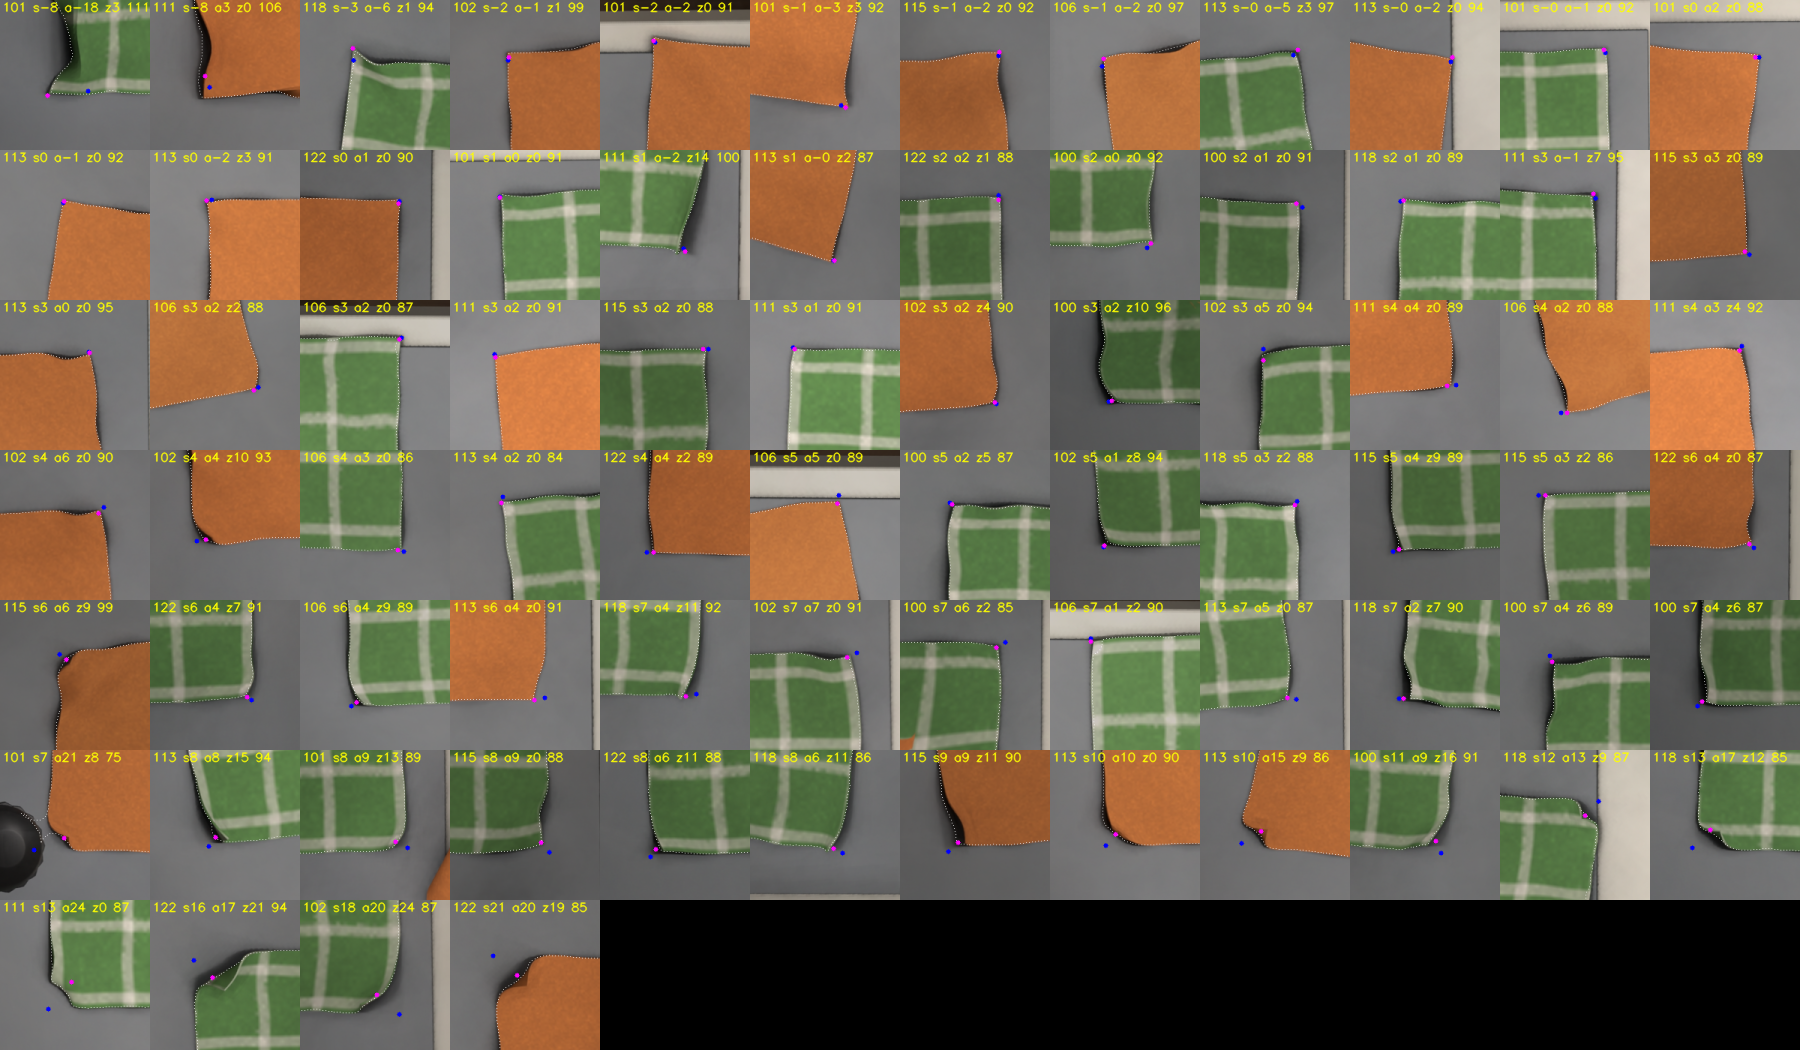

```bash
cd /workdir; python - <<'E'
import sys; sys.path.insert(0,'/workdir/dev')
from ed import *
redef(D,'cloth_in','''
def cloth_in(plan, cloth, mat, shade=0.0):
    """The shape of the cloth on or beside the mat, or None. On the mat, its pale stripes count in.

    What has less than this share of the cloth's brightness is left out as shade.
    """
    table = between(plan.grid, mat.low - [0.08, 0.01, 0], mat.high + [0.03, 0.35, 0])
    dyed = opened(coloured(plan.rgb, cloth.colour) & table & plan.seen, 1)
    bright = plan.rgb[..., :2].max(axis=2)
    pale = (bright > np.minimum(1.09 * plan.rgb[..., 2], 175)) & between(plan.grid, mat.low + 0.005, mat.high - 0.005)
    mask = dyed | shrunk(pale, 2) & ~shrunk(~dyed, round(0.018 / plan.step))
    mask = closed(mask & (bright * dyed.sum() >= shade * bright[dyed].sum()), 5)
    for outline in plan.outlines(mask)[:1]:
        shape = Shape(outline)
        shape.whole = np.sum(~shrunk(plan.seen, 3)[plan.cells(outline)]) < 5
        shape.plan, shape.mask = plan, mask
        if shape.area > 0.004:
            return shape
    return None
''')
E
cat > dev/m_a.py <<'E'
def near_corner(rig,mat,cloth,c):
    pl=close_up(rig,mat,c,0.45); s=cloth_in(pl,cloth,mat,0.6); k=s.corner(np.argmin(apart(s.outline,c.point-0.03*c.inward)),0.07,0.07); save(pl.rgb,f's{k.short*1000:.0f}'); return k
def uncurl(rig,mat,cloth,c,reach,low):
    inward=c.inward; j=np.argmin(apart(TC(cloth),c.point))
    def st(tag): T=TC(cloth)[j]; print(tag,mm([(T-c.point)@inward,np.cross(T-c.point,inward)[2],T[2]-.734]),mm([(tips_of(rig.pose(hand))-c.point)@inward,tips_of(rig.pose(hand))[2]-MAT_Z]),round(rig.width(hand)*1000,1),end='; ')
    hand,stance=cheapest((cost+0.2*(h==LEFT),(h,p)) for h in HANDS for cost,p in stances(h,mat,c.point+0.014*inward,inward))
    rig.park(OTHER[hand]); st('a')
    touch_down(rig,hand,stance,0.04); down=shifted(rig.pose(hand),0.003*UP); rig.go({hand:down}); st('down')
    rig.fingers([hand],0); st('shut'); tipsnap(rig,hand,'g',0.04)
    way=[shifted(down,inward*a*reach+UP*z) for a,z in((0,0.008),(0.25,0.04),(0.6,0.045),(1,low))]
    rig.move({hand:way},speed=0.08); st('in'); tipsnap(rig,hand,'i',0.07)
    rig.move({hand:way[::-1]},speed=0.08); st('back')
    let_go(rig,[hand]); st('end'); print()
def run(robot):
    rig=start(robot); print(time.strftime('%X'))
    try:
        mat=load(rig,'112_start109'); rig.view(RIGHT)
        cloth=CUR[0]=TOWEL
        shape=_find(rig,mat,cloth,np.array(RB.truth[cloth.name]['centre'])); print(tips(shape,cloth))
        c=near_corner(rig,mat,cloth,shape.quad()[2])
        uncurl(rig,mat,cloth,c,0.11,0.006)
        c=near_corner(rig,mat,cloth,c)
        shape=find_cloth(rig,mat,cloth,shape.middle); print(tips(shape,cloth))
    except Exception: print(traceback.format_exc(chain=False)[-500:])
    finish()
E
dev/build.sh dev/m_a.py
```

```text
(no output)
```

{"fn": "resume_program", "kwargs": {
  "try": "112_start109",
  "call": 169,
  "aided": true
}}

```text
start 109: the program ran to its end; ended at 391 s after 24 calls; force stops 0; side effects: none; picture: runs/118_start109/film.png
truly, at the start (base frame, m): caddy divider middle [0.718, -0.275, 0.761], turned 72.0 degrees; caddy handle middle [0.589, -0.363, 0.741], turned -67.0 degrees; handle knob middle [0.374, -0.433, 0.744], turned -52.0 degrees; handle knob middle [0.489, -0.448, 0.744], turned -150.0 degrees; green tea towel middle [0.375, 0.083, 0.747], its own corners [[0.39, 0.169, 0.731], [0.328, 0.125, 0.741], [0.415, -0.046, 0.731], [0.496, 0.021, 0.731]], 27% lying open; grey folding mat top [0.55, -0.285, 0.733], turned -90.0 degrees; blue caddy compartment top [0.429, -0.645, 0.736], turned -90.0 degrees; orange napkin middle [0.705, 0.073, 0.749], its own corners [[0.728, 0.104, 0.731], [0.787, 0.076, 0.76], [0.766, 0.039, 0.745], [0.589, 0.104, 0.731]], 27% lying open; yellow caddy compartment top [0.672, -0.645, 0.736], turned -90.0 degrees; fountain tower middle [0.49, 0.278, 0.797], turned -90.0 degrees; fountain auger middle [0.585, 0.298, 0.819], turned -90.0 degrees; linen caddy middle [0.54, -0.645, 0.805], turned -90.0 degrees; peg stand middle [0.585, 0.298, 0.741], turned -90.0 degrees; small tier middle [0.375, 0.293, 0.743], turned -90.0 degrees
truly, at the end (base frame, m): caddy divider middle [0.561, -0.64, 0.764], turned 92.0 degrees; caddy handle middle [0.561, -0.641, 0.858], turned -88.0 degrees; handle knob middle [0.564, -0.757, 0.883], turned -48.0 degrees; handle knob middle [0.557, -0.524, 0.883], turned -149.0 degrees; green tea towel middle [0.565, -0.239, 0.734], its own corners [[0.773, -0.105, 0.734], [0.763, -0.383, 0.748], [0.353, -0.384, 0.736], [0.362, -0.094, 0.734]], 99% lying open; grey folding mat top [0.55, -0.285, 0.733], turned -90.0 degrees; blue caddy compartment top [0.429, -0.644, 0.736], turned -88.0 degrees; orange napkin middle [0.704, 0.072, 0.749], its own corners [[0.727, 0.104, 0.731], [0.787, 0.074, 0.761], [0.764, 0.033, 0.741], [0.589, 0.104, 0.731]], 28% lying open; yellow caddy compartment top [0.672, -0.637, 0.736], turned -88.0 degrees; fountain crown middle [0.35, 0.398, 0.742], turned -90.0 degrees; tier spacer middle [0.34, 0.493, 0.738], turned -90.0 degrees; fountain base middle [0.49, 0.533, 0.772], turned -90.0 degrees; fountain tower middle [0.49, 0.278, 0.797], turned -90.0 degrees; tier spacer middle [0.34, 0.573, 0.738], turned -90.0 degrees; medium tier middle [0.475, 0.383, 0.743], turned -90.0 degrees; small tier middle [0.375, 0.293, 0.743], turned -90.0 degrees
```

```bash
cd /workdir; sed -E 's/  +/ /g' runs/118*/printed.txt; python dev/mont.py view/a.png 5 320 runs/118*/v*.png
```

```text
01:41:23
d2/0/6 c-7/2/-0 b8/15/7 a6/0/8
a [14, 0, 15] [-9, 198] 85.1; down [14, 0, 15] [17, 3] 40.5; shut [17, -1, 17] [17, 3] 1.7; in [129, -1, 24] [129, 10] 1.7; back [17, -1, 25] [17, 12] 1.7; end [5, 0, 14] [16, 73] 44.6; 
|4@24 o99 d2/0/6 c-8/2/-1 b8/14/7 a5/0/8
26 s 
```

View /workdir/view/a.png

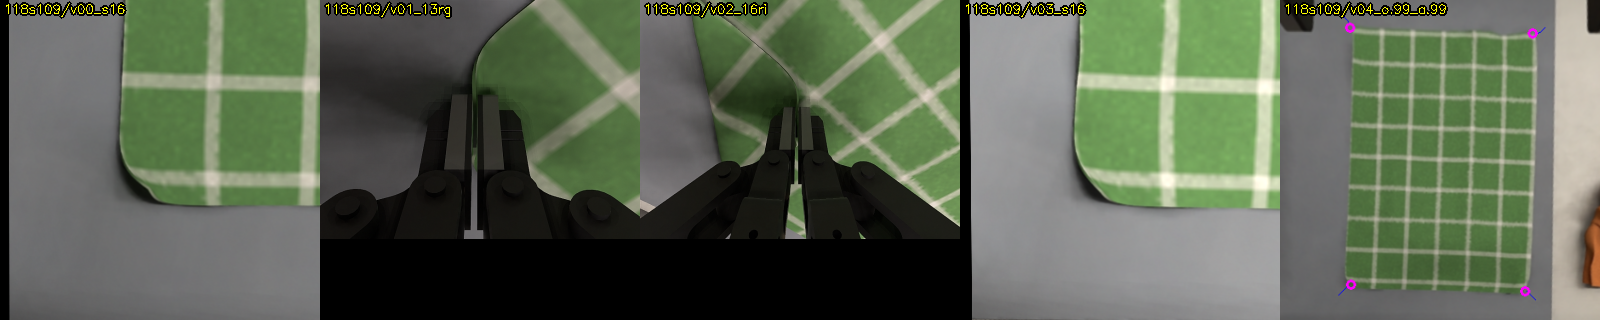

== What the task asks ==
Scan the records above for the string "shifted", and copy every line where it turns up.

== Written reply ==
    touch_down(rig,hand,stance,0.04); down=shifted(rig.pose(hand),0.003*UP); rig.go({hand:down}); st('down')
    way=[shifted(down,inward*a*reach+UP*z) for a,z in((0,0.008),(0.25,0.04),(0.6,0.045),(1,low))]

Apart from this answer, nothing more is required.